До сего времени. Сейчас я смотрел на вернейшее доказательство того, что мой старший брат оказался прав.
— Это… — Федот не договорил, но я понял.
— Портал. Князь Чернышёв пытался добраться до источника энергии за пределами нашего мира. И добрался, — я сделал шаг назад от арки. — Только это оказался не источник силы. Это их мир. Мир Бездушных. И он открыт уже триста лет.
Я обошёл арку по широкой дуге, не приближаясь. Чувствовал, как от неё исходит притяжение — слабое, но настойчивое. Зов. Приглашение.
И тогда все кусочки головоломки сложились воедино.
Закрывающиеся двери. Меняющиеся улицы. Голоса в магофонах. Пропавшие солдаты. Люди в окнах.
— Город живой, — произнёс я вслух. — Не метафорически. Буквально.
Федот посмотрел на меня, не понимая.
— Реликты, — пояснил я, не отрывая взгляда от пульсирующей арки. — Чернотравы, Тлен-земля, Холодное железо — они возникают там, где обитают Бездушные. Некроэнергия пропитывает материю, меняет её, наделяет свойствами, которых раньше не было. Обычно на это уходят годы. Десятилетия.
Я обвёл рукой лабораторию, стены, потолок — весь дворец над нами.
— А здесь триста лет. Триста лет чистейшая некроэнергия текла напрямую из их мира, впитывалась в камень, в землю, в каждое здание. Не крохи, которые оставляют после себя Трухляки, — полноводный поток. Весь Гаврилов Посад превратился в один гигантский Реликт.
Понимание медленно проступило на лице командира гвардейцев. И вместе с ним — ужас.

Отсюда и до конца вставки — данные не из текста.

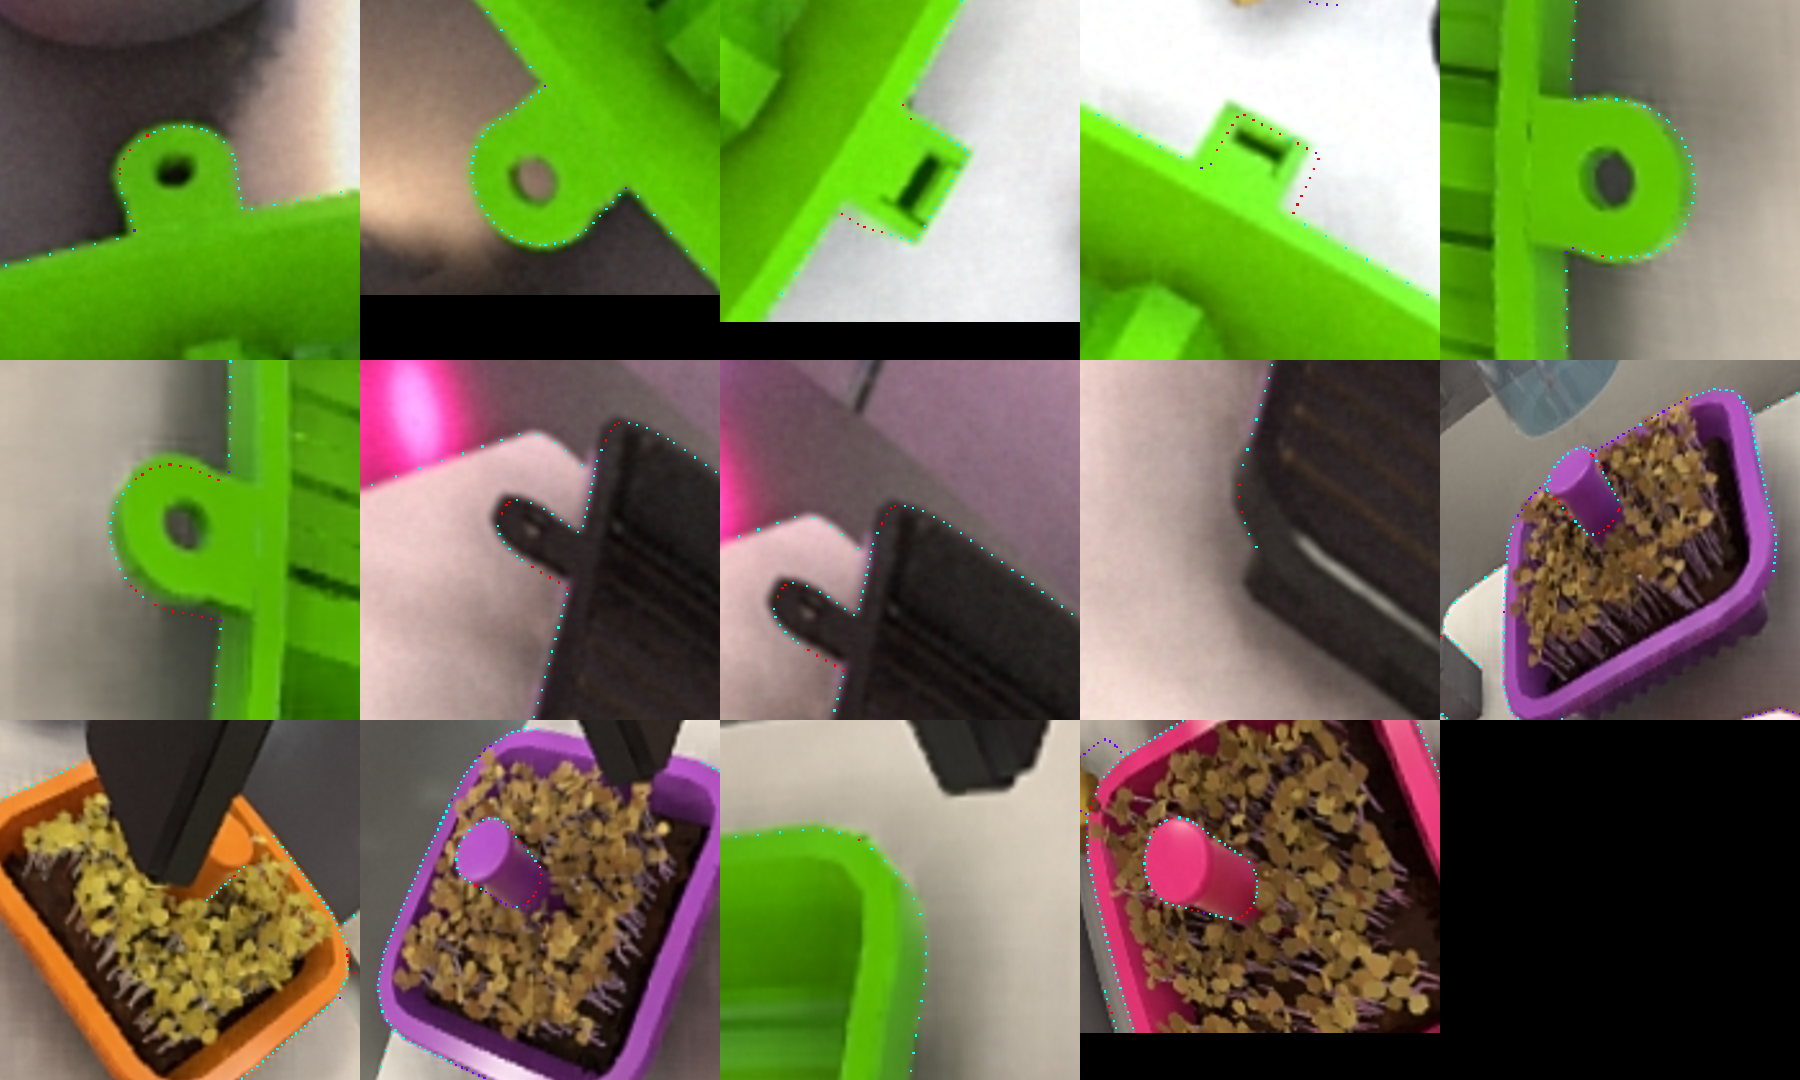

— Портал — его сердце, — продолжил я. — Некроэнергия — кровь, текущая по каналам, которые нашла Василиса. Улицы, что меняются. Стены, что появляются из ниоткуда. Двери, что закрываются сами. Город не просто пропитан магией — он ею живёт. Осознаёт себя. И он голоден.
Федот перекрестился и завершил мою мысль:
— А мы для него — добыча.
Тьма в портале шевельнулась. Не струйкой — всей массой, словно что-то огромное повернулось там, в глубине, обратив на меня внимание.
Мороз. Не физический — ментальный. Словно ледяные пальцы коснулись моего разума, пробуя на вкус. Не атака. Просто… присутствие. Что-то невообразимо огромное обратило на меня внимание, и сам этот факт причинял боль, как взгляд на солнце слепит глаза.
«Так вот куда ты спрятался», — чужой, невообразимо далёкий голос, холодный, как пустота между звёздами, звучал удивлённо . — В собственного потомка. В слабое тело на краю мира. Хитро. Но недостаточно хитро. Я вижу тебя, Хродрик. Вижу насквозь. Ты пришёл к самому моему порогу. Какая приятная… неожиданность'.